Is there anyone who seriously believes that the establishment of a Palestinian state at this moment would not escalate the conflict? And is there anyone who seriously believes that Abbas and Fatah would come out as winners without substantial help from Israel? Which raises the question: Will the Israelis provide such security assistance — as they do now, albeit quietly — if Abbas, against their wishes, takes the U.N. route?
On the one hand, Israelis cannot want 'Hamastans' on two of their borders. On the other hand, the Israelis might make the strategic decision to sit back and let Hamas win, knowing that the "international community," anti-Israeli though much of it is, will be uncomfortable backing a terrorist organization openly and unequivocally committed to Israel's extermination, and guided by the jihadi rulers of Iran.
With Hamas at the helm, the West Bank would soon resemble Gaza — a ward of the "donor community," its people subject to an increasingly fundamentalist interpretation of Islamic law. Eventually, Hamas would feel compelled to "resist" Israel's existence through missile attacks or terrorism. Israel would have little choice but to respond forcefully.

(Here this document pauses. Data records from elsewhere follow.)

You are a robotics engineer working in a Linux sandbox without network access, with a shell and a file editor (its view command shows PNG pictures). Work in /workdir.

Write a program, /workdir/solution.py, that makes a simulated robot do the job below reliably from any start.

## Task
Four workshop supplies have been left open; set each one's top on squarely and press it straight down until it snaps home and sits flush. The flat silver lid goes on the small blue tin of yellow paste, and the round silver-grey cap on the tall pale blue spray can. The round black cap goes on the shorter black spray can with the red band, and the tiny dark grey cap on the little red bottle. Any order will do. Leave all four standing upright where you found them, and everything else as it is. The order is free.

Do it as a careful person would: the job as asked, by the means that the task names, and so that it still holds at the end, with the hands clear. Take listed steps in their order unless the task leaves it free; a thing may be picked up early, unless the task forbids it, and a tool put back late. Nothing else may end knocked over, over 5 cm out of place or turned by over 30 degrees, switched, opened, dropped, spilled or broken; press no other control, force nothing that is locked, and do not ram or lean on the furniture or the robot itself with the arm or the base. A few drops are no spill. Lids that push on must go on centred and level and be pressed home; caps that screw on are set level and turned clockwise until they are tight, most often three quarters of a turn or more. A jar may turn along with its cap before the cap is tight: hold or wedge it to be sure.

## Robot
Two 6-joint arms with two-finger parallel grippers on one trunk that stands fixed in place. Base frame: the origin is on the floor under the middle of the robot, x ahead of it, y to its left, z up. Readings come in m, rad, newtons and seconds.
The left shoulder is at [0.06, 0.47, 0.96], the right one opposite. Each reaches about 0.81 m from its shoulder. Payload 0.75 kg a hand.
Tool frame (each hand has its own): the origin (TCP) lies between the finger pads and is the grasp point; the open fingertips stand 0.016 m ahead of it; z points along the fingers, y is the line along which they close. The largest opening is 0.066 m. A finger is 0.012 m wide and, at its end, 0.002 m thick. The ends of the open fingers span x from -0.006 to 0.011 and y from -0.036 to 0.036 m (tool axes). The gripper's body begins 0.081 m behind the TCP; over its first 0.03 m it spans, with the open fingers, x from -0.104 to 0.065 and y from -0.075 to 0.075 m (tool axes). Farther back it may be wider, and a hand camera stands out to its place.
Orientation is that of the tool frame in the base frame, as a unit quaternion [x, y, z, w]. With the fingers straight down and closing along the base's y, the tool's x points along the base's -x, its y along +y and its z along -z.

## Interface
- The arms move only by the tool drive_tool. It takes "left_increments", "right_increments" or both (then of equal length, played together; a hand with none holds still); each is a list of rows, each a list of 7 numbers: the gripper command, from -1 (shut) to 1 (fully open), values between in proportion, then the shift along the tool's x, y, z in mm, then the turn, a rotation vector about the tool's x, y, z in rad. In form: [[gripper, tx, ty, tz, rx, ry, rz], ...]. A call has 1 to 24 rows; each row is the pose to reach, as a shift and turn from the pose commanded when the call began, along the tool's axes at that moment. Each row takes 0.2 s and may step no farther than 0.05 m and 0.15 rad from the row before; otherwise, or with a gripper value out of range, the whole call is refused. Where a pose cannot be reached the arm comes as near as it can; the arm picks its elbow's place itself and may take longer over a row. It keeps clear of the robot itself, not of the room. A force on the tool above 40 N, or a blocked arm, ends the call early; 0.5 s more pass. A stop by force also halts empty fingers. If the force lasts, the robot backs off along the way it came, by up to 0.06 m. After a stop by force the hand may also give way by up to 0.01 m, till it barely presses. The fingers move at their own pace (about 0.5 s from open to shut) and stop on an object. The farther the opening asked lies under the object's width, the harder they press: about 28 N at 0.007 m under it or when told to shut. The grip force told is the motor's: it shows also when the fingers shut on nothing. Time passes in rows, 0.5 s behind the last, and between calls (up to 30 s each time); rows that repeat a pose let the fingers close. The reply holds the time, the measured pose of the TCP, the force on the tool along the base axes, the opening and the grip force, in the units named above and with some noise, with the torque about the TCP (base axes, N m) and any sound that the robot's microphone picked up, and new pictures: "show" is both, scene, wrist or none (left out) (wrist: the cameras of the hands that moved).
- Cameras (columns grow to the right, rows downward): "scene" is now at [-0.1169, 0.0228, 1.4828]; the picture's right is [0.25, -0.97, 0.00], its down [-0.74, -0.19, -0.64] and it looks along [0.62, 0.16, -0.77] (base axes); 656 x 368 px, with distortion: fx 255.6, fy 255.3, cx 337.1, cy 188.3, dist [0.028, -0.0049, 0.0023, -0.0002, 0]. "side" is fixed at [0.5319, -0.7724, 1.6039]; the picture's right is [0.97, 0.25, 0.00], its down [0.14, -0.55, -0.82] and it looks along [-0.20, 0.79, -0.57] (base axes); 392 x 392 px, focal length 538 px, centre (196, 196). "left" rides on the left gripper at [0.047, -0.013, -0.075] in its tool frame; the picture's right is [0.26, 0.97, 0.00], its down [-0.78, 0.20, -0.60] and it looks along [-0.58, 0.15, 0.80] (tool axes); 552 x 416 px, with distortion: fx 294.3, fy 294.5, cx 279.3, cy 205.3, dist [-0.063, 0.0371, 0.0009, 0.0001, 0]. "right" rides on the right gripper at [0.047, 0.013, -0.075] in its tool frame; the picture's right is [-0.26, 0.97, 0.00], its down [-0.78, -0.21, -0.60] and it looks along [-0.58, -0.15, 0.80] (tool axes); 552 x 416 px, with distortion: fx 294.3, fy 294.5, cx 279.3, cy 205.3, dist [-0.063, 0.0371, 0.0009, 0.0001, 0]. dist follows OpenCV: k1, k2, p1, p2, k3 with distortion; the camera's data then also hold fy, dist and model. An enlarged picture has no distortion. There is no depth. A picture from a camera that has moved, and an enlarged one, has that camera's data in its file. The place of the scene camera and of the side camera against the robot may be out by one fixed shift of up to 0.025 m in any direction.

What happens then? Will Syria and Iran come to Hamas's aid? Will Hezbollah launch the thousands of missiles it has deployed while U.N. "peacekeepers" looked the other way? What role will Turkey — a NATO member that now sees itself as a leader of the "Muslim world" — choose to play?
And what will Obama do as the conflict spreads and escalates? If the president does not have a good answer to this and related questions, he should not wait much longer before making absolutely clear that he does not want Abbas to bypass negotiations and head down a road leading to a minefield.